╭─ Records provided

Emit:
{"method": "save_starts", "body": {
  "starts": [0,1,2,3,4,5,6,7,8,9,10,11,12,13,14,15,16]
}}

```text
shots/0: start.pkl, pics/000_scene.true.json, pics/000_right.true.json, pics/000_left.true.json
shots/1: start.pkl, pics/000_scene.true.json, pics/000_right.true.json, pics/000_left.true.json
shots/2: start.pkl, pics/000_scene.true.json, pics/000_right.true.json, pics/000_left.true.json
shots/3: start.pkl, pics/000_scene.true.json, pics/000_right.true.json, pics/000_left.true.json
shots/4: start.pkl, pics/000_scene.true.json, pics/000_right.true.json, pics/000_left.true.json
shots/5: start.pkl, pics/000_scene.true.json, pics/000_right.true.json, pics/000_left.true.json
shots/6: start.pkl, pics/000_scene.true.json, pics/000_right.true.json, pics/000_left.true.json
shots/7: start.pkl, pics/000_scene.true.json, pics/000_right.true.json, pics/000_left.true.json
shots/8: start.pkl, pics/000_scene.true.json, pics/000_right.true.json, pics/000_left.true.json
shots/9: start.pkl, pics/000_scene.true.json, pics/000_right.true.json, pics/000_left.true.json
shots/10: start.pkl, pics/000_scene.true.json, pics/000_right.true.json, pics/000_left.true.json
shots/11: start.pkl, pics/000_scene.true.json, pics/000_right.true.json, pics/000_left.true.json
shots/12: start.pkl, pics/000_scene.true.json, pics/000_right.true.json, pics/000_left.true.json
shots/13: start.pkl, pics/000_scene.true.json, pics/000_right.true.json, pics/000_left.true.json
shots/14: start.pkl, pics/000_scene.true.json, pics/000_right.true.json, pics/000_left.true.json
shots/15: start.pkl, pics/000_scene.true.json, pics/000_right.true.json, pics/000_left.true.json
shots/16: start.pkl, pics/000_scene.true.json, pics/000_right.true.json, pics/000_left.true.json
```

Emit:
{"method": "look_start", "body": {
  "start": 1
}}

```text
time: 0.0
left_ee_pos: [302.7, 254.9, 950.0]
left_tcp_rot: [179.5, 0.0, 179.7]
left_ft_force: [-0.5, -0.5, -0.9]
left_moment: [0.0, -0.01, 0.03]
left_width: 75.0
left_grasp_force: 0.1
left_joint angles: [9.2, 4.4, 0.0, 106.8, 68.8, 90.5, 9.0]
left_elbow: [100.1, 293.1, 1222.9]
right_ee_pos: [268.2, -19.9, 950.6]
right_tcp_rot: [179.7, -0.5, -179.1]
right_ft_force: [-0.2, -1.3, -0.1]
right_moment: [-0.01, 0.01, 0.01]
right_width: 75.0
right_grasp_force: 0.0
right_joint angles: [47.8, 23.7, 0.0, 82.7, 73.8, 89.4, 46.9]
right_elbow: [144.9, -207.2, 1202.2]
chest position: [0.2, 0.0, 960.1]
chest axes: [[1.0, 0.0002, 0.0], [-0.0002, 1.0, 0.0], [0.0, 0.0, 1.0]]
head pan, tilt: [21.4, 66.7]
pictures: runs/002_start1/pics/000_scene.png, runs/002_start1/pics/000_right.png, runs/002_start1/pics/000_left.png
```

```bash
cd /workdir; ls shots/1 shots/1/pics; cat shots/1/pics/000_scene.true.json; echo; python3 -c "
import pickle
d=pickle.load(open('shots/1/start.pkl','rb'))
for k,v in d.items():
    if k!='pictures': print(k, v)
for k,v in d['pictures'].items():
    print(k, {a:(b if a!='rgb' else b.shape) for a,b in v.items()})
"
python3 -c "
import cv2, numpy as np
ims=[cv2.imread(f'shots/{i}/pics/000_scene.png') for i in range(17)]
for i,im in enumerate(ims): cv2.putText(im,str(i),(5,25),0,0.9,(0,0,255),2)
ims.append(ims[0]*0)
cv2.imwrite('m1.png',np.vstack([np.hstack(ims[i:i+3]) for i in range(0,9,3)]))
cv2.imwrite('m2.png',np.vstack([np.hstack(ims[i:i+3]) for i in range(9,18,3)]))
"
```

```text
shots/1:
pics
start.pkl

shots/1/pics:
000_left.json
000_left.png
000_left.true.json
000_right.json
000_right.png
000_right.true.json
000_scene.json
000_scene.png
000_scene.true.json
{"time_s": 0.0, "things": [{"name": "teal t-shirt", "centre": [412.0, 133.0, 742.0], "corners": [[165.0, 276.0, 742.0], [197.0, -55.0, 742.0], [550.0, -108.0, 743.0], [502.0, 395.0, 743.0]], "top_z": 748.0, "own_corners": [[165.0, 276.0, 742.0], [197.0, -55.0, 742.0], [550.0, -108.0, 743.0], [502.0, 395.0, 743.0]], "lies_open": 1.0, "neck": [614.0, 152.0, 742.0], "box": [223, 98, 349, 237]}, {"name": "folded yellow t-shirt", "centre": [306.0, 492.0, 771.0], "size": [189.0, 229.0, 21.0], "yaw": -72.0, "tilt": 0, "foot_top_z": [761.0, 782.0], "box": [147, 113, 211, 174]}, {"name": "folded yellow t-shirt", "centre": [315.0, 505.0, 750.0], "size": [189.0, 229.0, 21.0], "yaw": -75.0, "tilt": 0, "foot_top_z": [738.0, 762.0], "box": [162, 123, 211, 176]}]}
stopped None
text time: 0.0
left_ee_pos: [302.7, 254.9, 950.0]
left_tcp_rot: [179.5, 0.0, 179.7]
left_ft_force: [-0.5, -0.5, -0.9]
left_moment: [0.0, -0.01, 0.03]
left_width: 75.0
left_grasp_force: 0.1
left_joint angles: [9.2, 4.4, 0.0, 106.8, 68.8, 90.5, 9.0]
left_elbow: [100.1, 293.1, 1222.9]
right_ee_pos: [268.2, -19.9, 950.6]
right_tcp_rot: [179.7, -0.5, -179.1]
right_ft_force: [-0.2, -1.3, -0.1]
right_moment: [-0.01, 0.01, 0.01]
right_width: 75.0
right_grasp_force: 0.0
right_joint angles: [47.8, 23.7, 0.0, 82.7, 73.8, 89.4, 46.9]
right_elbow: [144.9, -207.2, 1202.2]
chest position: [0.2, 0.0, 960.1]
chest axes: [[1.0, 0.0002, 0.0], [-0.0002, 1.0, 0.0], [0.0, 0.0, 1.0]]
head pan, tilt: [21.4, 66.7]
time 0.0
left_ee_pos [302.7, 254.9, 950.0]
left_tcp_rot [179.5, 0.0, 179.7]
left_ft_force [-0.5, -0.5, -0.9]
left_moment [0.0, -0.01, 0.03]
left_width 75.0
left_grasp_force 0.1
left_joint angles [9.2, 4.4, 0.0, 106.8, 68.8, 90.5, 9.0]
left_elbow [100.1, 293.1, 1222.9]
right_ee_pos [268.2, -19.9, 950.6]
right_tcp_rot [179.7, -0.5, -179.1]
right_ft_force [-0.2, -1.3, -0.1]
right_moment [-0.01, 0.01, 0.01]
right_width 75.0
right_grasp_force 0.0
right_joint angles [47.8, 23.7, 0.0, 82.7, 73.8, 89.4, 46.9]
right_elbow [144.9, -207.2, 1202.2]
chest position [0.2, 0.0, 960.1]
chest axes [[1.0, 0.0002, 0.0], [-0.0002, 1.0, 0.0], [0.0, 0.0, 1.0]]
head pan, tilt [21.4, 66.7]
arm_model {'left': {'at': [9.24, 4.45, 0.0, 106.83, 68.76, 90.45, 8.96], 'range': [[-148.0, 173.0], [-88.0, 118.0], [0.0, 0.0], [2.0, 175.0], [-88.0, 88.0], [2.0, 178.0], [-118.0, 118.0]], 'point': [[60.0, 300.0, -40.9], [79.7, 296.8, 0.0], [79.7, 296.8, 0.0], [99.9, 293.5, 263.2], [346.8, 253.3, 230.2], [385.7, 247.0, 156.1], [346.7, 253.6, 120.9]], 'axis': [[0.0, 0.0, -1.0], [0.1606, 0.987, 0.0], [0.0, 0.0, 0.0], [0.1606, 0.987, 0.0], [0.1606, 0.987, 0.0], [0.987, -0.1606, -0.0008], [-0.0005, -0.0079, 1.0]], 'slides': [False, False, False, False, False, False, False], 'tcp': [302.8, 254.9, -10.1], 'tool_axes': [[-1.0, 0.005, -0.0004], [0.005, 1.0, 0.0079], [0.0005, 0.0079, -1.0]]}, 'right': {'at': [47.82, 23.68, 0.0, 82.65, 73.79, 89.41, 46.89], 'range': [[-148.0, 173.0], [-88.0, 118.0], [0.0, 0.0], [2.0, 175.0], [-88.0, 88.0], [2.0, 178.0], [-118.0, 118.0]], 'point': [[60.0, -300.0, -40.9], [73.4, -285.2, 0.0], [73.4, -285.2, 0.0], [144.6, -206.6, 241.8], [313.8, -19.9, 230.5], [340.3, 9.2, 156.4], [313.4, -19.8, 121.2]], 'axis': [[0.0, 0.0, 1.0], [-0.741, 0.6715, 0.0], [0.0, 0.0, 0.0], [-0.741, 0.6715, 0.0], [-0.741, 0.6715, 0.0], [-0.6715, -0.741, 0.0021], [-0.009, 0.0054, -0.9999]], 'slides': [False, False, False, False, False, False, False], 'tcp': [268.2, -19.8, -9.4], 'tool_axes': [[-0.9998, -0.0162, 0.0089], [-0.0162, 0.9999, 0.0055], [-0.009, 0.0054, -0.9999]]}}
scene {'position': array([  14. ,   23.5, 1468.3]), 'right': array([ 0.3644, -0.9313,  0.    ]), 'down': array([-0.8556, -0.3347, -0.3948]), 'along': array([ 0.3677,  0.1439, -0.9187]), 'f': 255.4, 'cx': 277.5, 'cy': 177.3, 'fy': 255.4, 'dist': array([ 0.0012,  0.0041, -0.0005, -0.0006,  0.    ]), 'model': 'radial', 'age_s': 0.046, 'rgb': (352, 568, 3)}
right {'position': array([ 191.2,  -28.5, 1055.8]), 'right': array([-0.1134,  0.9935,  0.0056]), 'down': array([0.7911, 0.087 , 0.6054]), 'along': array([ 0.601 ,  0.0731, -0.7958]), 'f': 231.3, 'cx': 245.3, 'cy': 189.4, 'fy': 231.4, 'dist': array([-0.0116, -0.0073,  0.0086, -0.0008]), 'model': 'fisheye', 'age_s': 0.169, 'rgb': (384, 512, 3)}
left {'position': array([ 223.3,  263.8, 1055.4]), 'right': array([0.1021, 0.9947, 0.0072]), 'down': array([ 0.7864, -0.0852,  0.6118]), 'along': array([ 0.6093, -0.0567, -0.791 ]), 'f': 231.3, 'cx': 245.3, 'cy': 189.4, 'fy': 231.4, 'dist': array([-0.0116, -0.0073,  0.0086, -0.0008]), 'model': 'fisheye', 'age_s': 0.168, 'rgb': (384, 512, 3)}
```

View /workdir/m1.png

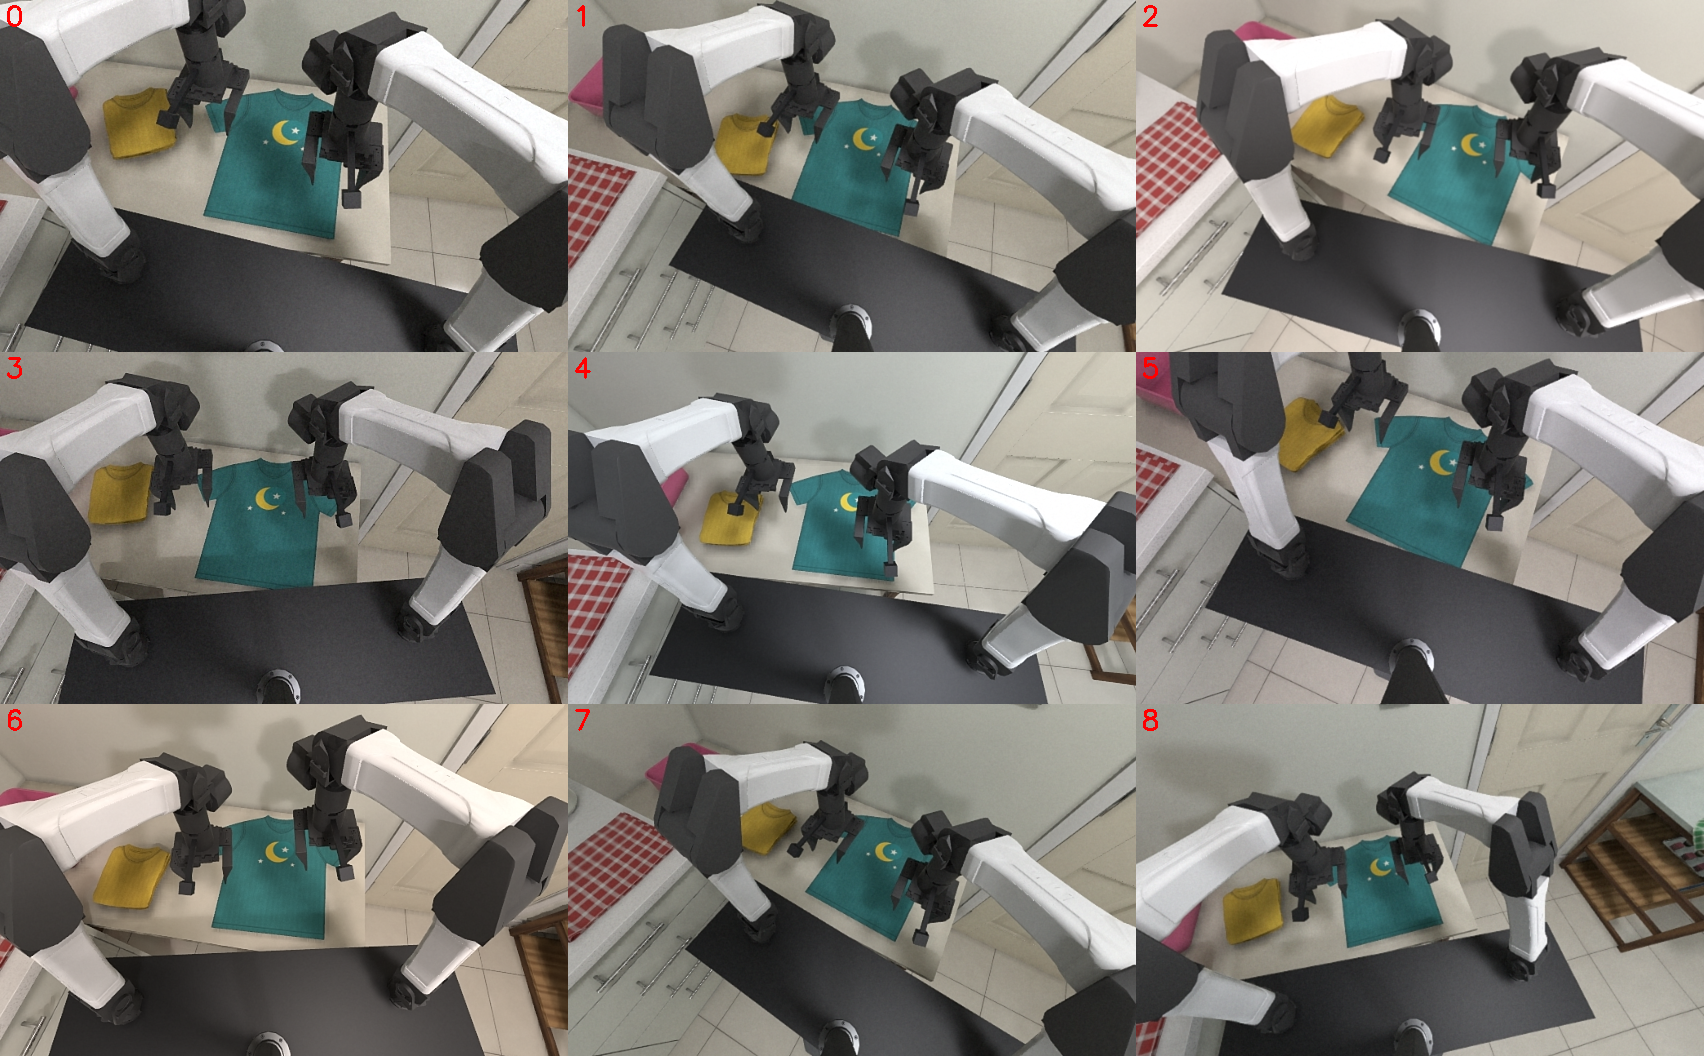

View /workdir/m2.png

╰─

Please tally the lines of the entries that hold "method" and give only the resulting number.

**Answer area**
2